Diana didn’t say anything right away, then the bell above the front door of the store chimed loudly.

“I think this visit has gone on quite long enough, and I now have customers to attend to.” Diana stood up. “If you’ll excuse me, you can show yourselves out.”

Gemma jumped to her feet. “No, Diana, please. If I kill Penn, is the curse broken?”

“I’ve already given you my answer,” Diana said as she continued toward the door.

“Diana!” Harper shouted, and chased after her. “You can’t just leave it like this. You can’t just walk away!”

“Harper.” Lydia grabbed Harper’s arm, stopping her from running out of the sitting room. “That’s enough. She’s helped as much as she’s going to.”

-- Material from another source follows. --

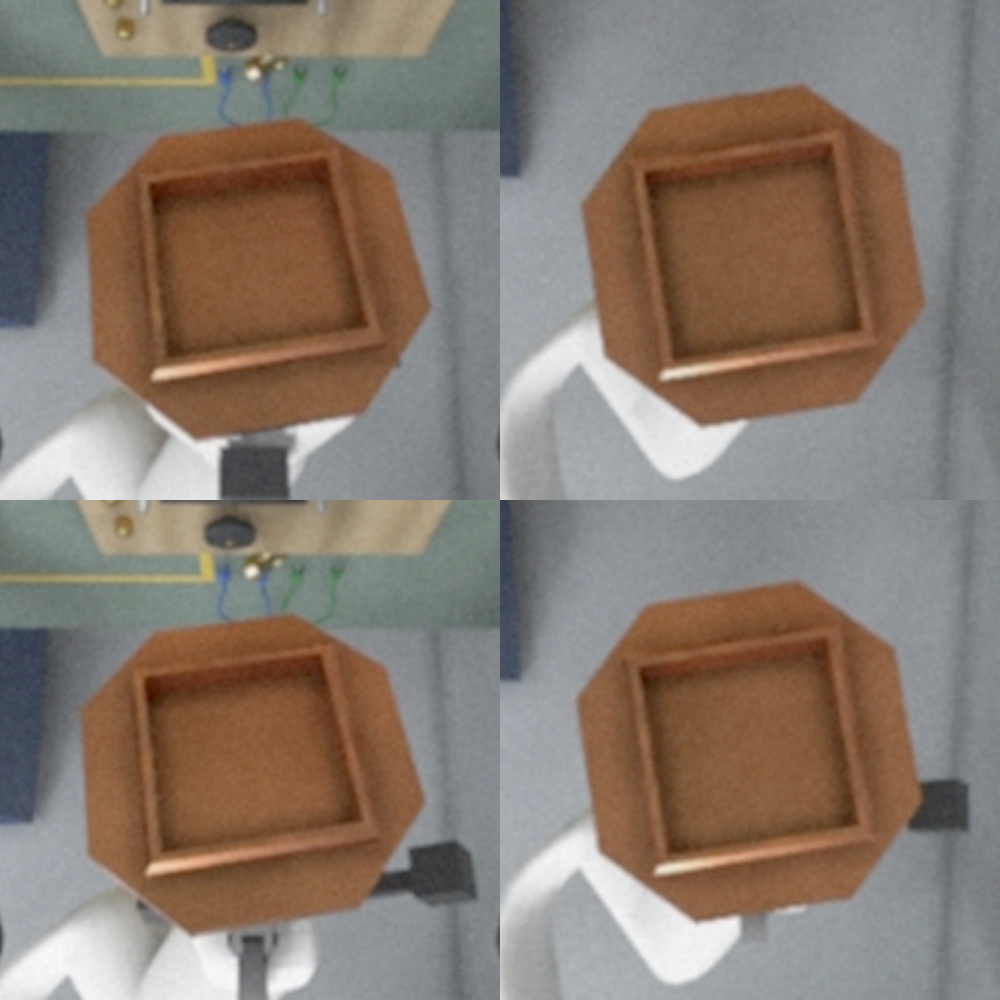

“We could hold her hostage and make her tell us,” Marcy suggested from where she sat on the floor, still petting Thallo.

“There’s nothing we have that could hold her if she didn’t want to be held, and that’s not how we do things,” Lydia said. “If she doesn’t want to help us, we can’t make her.”

Diana had gone back into the store, but Gemma couldn’t just let it go. Not like that. She chased after her, and when Diana wouldn’t stop, she grabbed the billowy sleeve of her dress, forcing Diana to turn back to her.

“No. It can’t end like this,” Gemma begged her, and she was near tears. “Demeter, please.”

They were nearly hidden underneath the dangling flowers and vines from the potted plants above them, but from the corner of her eye, Gemma could see the new customers. They were still far enough away that they wouldn’t hear them, but they were coming closer.

Diana stared down at her, her green eyes tired, but there was a new anger that flickered behind them. But Gemma refused to look away or let go of her, not until she got an answer.

“One of the other girls, Aglaope, she came sniffing around. It must’ve been … five years back,” Diana said finally, apparently seeing that Gemma wouldn’t leave without something. “She never found me, but she got close enough when I heard that she’d been looking.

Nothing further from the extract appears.